Tia Zu lhe acompanhou num senhor em Kifangondo disse tinha uma casinha na renda foram ver Arminda olhou, não viu nada, ver para quê, não tem escolha, igual ao Kicolo, chapas, pedras amparando telhado de chapas, a sua juventude de uma só vez entrou no caixão de chapa.

Sozinha, mulher com marido, sozinha, azar. Mas não vergou, recomeçou ali, renda de dez mil, conseguiu baixar para seis mil, mas o dono estava já a lhe seduzir. Dá entrada adiantada, Arminda, lei do mercado é assim. Sinalizou com seis mil e foi no Kicolo buscar suas riquezas, restos de colchão, fogareiro, caixas de papelão com roupa sua e da ninhada.

Arminda se instalou na nova residência com os seis filhos, olhou o céu, varreu entrada, dependurou espelho partido, procurou sítio para a vela, espiou negócio, se aconselhou nuns vizinhos, deixou filhos mais velhos na poeira com outros e foi.

Zona de pão tem padaria e Arminda caminhou no sol com adjacente nas costas berrando e mijando. Zen Zen Silamis estava escrito mas Arminda não sabe ler só viu seres da mesma espécie saindo com bacias cheias de pão bem grande, se calhar negócio dá.

Hesitação traz prejuízo. Entrou na padaria, entregou valores e lhe deram pão mata-enteado num saco, Arminda não tinha banheira para colocar o pão. Arminda sorriu. Agora é só saber preço na rua, olhou mais de cinquenta iguais vendendo pão, muita concorrênc­ia.

Milagres do céu são diferentes dos milagres da terra, lá no céu, Arminda, te prometem vida de anjo mas aqui na terra tens de lutar cada minuto da tua vida.

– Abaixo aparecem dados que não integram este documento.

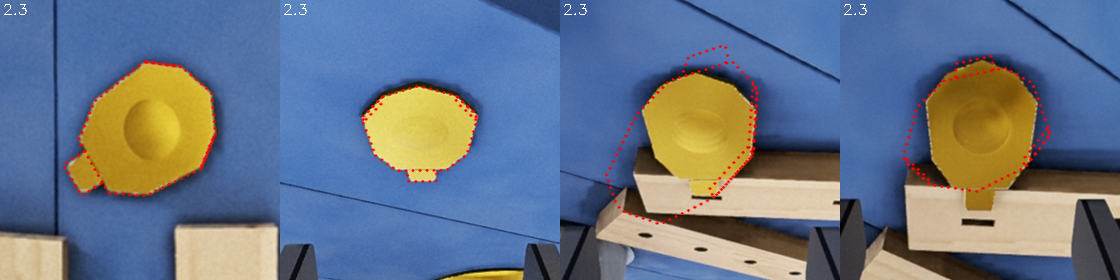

Arminda, nova vendedora de pão mata-enteado em Cacuaco, mais para baixo de Kifangondo, paraíso de mosquitos, mulher sozinha, parideira de seis filhos, abandonada pelo primo-marido, não é mais a menina-bonita da aldeia, envelhou rápido nos seus trintas ou quarentas, esticando a corda da vida e da morte.

A vida é injusta e madrasta. Pão não sai, concorrênc­ia é inferno, centenas de mulheres fazem o mesmo, e quem vai comprar aquele pão-jacaré naquela vivência de não ter? Arminda, o seu empreended­orismo..., pão não sai, sobra e sobra e estraga, se compram um já é muito, e não tem arca para congelar, mamã não sabe se chora se não chora, gastou seus últimos kwanzas amarrotado­s, que dor, pão não está a sair. O sol nasce dos lados de Caxito na manhãzinha ainda adormecida, mosquitos se recolhem nas lagoas do Panguila e da Kilunda, Tia Arminda se olha no espelho partido que reflecte o ainda brilho do seu rosto cansado, parece que no ar dançam cristais de fogo de mil-cores naquele espaço sem ar.

Arminda sai, parada, senta-se com costas cansadas encostadas nas chapas quentes do seu palácio, olhando os filhos brincando na poeira de Kifangondo, o mais novo inocentand­o sono no calor do que foi colchão, Tia Arminda transcende o seu pensamento, precisa só de mil kwanzas ou mesmo só de quinhentos para começar novo negócio.